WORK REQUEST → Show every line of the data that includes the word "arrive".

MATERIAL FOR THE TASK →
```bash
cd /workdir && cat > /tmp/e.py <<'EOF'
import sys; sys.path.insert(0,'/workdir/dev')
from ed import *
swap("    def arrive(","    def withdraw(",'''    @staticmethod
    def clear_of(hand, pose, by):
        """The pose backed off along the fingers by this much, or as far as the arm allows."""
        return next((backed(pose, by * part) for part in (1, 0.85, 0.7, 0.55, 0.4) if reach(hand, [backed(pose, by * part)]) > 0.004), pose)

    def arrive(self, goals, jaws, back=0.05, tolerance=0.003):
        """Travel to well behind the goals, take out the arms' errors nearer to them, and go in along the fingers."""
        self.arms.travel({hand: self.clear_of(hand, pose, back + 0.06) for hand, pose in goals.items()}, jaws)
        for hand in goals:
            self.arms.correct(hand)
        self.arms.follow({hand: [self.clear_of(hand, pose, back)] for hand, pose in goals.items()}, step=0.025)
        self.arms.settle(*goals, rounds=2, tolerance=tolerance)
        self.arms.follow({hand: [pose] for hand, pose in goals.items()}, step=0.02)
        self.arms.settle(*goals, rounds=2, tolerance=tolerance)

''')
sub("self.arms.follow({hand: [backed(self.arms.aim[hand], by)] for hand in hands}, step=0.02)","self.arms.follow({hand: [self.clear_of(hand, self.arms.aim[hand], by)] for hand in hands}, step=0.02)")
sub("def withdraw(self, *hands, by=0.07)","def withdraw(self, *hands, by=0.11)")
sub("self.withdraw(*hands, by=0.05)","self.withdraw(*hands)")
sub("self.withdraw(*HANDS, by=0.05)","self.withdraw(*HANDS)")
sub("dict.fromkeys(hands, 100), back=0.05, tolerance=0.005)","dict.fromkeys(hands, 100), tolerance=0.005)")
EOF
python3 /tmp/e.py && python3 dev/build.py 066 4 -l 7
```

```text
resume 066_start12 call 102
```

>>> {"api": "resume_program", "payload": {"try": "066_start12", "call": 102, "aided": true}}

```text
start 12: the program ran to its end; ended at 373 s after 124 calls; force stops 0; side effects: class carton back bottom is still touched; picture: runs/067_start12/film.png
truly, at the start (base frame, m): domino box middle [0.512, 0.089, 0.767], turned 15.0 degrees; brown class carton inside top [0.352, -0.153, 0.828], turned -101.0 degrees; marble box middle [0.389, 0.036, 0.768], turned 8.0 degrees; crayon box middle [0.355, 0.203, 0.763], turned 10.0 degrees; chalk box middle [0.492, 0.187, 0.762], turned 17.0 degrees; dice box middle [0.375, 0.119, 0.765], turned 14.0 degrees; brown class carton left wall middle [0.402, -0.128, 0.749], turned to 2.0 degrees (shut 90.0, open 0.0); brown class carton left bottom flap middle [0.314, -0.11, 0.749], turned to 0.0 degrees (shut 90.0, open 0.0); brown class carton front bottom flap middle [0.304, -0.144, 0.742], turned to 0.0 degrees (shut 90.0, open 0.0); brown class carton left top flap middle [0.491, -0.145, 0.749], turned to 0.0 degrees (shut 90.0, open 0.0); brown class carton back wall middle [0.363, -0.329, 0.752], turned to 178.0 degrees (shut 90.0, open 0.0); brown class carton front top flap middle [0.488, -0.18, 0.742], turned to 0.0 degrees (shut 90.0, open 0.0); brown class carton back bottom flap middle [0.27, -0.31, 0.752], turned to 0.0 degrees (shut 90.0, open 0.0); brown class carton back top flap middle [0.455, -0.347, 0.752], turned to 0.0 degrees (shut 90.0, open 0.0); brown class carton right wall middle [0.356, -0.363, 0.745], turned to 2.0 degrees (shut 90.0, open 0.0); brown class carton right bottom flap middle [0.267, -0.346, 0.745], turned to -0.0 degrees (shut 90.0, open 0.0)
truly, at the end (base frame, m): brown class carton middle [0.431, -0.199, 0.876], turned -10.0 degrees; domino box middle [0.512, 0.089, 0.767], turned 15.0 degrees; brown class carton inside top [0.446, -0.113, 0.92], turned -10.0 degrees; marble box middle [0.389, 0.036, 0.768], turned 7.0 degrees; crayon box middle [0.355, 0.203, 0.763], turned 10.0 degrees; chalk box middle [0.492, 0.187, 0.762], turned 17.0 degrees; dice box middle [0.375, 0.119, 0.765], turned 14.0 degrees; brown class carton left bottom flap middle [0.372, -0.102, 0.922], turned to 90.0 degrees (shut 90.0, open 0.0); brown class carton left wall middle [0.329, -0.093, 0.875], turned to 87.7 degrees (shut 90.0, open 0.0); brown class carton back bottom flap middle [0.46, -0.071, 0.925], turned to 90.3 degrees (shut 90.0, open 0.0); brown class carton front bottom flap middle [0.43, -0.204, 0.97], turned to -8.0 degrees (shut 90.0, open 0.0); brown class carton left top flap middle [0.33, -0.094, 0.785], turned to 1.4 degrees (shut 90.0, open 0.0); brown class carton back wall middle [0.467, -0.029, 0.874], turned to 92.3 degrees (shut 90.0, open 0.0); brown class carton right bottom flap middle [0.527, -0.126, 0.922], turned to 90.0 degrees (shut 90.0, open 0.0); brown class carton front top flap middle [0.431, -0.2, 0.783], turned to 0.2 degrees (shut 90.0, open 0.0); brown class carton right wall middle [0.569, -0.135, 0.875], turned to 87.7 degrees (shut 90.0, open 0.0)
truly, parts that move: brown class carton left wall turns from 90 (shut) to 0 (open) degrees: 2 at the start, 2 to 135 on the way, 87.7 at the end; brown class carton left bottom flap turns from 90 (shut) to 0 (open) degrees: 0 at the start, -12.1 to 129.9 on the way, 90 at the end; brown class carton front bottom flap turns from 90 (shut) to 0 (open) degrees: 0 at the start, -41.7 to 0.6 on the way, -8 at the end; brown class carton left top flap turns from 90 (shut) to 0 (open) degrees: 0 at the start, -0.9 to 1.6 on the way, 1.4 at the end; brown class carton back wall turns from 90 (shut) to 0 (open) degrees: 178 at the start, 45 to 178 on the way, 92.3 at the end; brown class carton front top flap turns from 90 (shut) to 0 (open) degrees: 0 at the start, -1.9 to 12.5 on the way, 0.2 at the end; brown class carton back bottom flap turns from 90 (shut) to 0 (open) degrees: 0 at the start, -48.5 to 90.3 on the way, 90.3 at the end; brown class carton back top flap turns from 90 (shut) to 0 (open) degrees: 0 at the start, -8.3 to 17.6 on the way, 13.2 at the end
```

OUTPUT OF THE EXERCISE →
swap("    def arrive(","    def withdraw(",'''    @staticmethod
    def arrive(self, goals, jaws, back=0.05, tolerance=0.003):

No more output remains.